When a brand-new named theme is needed

DaisyUI's documented @plugin "daisyui/theme" { name: "my-brand"; … } form lets projects define entirely new themes, but daisyui is a private transitive of @alltuner/vibetuner, so resolution from a consumer-side config.css fails under bun's isolated linker with Error: Can't resolve 'daisyui/theme'. If you genuinely need this (most projects don't — overriding [data-theme="…"] is enough), add daisyui as a direct devDependency: bun add -d daisyui and re-run bun install. The top-level symlink makes @plugin "daisyui/theme" resolvable from config.css.

Brand Configuration

DaisyUI tokens and CSS variables cover everything that renders inside the page, but a few brand surfaces are read before any CSS runs (favicon meta tags, the PWA manifest) or in clients that ignore CSS variables (email clients).
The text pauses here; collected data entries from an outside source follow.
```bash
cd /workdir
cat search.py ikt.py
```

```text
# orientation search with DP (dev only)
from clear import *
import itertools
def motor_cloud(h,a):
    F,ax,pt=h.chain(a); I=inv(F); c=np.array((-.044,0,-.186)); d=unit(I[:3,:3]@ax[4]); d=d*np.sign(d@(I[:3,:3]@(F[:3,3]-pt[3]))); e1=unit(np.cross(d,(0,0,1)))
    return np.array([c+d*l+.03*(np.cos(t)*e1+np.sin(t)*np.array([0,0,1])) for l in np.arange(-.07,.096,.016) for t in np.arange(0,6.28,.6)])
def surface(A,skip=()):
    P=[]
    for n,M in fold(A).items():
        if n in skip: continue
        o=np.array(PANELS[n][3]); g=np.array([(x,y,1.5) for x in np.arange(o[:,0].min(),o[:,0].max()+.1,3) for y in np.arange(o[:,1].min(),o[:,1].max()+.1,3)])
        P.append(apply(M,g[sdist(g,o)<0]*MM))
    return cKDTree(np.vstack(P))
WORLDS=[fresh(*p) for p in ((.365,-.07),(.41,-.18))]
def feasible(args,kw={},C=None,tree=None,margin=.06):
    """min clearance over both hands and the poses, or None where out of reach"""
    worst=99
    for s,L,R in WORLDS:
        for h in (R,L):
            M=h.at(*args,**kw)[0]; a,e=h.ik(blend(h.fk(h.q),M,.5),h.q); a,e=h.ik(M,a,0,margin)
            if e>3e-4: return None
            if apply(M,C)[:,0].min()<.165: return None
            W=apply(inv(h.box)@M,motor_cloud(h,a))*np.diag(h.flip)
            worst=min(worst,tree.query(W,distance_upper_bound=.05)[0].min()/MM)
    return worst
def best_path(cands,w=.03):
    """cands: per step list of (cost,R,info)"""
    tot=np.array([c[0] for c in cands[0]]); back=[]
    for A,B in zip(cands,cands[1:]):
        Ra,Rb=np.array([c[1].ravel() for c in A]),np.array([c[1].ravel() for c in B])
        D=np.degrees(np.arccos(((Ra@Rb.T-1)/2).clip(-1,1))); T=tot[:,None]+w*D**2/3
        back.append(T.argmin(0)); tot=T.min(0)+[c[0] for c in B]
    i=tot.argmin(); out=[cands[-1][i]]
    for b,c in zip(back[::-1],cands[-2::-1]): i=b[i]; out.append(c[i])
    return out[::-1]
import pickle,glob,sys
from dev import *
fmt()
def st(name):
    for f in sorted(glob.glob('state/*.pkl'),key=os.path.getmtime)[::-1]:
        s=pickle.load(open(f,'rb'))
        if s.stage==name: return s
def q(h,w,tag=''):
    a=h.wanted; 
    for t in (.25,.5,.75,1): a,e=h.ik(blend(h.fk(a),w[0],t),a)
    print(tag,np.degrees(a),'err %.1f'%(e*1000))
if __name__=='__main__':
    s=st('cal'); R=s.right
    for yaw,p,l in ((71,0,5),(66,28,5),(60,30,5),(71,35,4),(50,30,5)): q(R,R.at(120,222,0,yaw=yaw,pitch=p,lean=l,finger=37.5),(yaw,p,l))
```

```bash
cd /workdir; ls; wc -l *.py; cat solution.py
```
BrandSettings is an app-level pydantic-settings surface that drives those specific surfaces:

# .env (all three are optional; defaults shown)
BRAND_PRIMARY_COLOR=#5b2333
BRAND_BROWSER_THEME_COLOR=#ffffff
BRAND_EMAIL_BUTTON_COLOR=  # falls back to BRAND_PRIMARY_COLOR when unset
  • BRAND_PRIMARY_COLOR — Safari pinned-tab mask-icon color, Windows tile color (browserconfig.xml), and the magic-link email button when no override is set.
  • BRAND_BROWSER_THEME_COLOR — mobile browser chrome (<meta name="theme-color">) and the PWA manifest's theme_color / background_color.
  • BRAND_EMAIL_BUTTON_COLOR — override slot for the magic-link email button when it needs to differ from the primary brand color.

Inputs accept any pydantic Color form (named, rgb(), hex short or long); values canonicalise to long-form #rrggbb lowercase before rendering.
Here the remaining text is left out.